Vatica rotata
- Conservation status: Endangered (IUCN 3.1)

Scientific classification
- Kingdom: Plantae
- Clade: Embryophytes
- Clade: Tracheophytes
- Clade: Spermatophytes
- Clade: Angiosperms
- Clade: Eudicots
- Clade: Rosids
- Order: Malvales
- Family: Dipterocarpaceae
- Genus: Vatica
- Species: V. rotata
- Binomial name: Vatica rotata P.S.Ashton

= Vatica rotata =

- Genus: Vatica
- Species: rotata
- Authority: P.S.Ashton
- Conservation status: EN

Species of tree

Vatica rotata is a tree in the family Dipterocarpaceae, native to Borneo. The specific epithet rotata means "wheel-like", referring to the lobes of the fruit calyx.

==Description==
Vatica rotata grows as a small tree, with a trunk diameter of about 10 cm. Its coriaceous leaves are elliptic to ovate and measure up to 10 cm long. The inflorescences bear cream flowers.

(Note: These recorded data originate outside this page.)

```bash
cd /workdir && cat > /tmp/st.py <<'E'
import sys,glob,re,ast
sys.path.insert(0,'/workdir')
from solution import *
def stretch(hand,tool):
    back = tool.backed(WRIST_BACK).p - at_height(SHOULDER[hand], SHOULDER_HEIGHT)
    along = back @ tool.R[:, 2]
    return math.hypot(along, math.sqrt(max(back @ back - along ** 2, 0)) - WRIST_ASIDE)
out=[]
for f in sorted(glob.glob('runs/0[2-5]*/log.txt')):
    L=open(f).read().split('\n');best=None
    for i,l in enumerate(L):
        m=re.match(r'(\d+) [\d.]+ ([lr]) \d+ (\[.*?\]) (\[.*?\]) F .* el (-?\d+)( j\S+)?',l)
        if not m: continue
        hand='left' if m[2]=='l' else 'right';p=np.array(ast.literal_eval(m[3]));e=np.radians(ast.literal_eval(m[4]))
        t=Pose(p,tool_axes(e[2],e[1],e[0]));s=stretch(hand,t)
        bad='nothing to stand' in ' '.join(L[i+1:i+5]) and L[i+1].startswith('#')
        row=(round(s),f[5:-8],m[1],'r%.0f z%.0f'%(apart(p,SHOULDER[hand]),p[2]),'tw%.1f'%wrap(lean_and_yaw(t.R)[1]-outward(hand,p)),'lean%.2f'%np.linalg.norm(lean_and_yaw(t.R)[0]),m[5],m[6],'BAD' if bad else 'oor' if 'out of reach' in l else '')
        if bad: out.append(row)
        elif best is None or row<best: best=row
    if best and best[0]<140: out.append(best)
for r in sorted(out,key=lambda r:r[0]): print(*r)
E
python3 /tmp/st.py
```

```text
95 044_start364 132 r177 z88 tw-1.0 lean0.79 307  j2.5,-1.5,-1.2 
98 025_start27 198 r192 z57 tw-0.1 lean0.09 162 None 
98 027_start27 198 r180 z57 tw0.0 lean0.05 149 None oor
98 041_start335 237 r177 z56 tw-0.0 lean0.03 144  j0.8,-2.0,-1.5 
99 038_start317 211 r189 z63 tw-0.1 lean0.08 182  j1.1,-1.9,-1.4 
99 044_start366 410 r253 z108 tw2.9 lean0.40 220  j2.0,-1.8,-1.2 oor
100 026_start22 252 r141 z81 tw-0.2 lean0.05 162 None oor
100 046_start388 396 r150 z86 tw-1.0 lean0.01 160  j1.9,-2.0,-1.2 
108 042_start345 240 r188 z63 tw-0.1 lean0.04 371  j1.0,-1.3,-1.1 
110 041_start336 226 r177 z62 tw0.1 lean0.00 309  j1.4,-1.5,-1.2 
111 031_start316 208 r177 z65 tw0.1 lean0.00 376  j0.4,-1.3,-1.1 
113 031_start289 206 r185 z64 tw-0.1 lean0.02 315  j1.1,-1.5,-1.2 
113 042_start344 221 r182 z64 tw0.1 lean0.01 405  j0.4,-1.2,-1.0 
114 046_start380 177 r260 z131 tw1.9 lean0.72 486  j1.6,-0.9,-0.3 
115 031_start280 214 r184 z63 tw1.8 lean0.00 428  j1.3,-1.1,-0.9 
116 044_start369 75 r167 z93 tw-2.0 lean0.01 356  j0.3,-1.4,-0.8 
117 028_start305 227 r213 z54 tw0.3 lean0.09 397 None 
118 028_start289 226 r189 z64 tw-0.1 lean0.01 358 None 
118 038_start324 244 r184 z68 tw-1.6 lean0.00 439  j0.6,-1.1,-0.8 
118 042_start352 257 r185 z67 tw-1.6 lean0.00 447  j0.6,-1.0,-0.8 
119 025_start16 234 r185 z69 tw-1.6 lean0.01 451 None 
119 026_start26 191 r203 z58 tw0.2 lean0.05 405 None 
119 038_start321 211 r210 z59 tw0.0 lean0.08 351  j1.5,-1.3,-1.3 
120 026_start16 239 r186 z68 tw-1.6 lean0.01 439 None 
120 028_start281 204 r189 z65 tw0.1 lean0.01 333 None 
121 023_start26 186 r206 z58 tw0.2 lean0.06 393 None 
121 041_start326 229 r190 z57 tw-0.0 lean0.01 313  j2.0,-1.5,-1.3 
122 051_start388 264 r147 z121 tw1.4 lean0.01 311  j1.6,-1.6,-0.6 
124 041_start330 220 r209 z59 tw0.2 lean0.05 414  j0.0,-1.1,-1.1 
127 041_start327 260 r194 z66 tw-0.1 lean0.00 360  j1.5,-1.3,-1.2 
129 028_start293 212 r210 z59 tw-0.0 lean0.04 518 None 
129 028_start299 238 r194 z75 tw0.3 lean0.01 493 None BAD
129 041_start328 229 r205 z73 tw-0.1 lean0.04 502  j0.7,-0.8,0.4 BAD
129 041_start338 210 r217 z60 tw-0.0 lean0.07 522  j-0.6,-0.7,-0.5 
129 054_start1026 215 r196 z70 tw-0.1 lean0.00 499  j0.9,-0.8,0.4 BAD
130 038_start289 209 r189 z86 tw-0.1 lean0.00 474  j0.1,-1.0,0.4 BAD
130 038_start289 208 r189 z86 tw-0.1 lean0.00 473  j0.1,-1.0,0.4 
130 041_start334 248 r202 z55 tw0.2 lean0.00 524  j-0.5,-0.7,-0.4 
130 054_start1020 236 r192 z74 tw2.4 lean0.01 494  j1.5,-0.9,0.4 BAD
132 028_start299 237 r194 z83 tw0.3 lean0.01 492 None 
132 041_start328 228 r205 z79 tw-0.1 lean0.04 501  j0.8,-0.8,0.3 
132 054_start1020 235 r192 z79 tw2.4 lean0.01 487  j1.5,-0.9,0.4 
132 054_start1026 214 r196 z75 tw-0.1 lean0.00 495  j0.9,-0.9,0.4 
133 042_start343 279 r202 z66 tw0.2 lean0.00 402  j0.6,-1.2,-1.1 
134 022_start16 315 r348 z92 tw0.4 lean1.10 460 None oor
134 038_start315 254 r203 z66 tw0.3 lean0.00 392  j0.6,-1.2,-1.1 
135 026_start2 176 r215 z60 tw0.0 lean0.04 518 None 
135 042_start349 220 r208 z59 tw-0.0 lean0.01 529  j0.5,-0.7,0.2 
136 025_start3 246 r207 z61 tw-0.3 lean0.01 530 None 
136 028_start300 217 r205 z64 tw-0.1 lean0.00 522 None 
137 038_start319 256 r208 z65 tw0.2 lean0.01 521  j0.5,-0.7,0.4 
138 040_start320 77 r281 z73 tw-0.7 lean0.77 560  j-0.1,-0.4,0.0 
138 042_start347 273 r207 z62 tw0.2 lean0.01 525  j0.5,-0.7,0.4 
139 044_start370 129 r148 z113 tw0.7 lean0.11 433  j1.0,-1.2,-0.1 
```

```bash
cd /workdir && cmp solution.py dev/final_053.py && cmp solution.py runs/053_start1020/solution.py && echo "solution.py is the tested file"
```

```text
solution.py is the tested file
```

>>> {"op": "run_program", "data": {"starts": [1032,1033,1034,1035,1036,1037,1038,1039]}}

==Distribution and habitat==
Vatica rotata is endemic to Borneo. Its habitat is lowland heath forests and mixed dipterocarp forests, at elevations to 200 m.

==Conservation==
Vatica rotata has been assessed as endangered on the IUCN Red List. It is threatened mainly by agricultural encroachment on the species' habitat.